There is no single method that can exactly make a paper
resemble a naturally old paper. Different types of paper used has
differing results based on their reaction with different artificial
aging agents [16-24]. Each paper type and their reaction with
artificial agents, which resembles naturally old paper are plotted on pie charts Figure 2-6.
From this research study, it is confirmed that it is not possible
to age a new paper in and out exactly like the naturally aged one.
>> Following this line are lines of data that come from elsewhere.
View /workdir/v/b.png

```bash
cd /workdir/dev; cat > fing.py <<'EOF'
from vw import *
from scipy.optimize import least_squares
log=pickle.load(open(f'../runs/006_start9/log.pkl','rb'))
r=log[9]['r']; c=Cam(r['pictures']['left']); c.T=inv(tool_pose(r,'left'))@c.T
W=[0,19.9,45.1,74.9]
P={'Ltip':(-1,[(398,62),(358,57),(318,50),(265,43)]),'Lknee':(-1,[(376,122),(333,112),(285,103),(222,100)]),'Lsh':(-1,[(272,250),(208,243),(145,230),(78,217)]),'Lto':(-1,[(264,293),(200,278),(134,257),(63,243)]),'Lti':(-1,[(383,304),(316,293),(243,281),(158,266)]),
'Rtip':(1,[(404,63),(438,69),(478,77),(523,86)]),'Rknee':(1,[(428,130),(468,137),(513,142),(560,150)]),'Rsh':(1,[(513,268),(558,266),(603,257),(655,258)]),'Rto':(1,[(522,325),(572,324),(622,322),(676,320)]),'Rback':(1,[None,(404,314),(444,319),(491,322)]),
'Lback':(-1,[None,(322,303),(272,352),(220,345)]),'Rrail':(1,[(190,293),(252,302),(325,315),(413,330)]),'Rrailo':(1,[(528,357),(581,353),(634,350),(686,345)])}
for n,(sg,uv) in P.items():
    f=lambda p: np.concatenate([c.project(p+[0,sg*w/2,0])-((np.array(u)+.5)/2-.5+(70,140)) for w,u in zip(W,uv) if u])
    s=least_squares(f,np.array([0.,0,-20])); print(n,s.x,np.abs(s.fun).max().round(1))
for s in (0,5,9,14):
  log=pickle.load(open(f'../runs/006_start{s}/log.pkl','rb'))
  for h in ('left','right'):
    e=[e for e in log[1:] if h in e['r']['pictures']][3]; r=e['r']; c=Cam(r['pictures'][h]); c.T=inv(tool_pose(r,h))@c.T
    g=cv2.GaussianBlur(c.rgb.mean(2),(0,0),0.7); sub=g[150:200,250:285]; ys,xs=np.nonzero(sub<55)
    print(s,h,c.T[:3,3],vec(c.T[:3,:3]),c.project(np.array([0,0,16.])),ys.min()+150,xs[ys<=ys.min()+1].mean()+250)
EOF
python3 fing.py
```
Instead, it is possible to forge a new paper exactly like a naturally
aged paper, by appearance alone [26,27]. In that context, the
differences between naturally aged and artificially aged samples
are mentioned in Table 1 above, and they can be considered as the
basic comparison factors to justify the genuineness of an acclaimed
old document. On the contrary to the popular notion that expensive
and complex techniques such as FTIR spectroscopy, radio-carbon
dating, ink analysis, etc. are necessary to differentiate artificially
and naturally aged papers. But the differentiation can be done
with a few basic scientific examinations and techniques listed in
this study. In a hypothetical situation, it is possible for someone
to frame an authentic document holder by adding artificial agents
on naturally old paper. In such cases, it is certain that these agents
do have specific effects on the naturally old papers, but very
superficially. Internally, these agents had negligible or no effect on
the old papers. And when the samples were treated with certain
simple discolouring agents such as water, vinegar, and bleach, the
effect on papers was different depending upon the paper type and
the artificial agent used on them from mild to complete whitening/
discoloration of the paper. This discoloration caused pertaining
to the falsity of the age of the document is in contrast to the
naturally aged documents in which no or negligible discolorations
is observed. This can act as yet another identification technique to
differentiate original and forged samples.
Finally, it is noted that not only the artificial aging agents are
responsible for the changes in characteristics of the paper, but
other factors such as the paper type, additional treatments like
water or hot iron, and application method of agents also had a
combined effect on the samples leading to its aged appearance.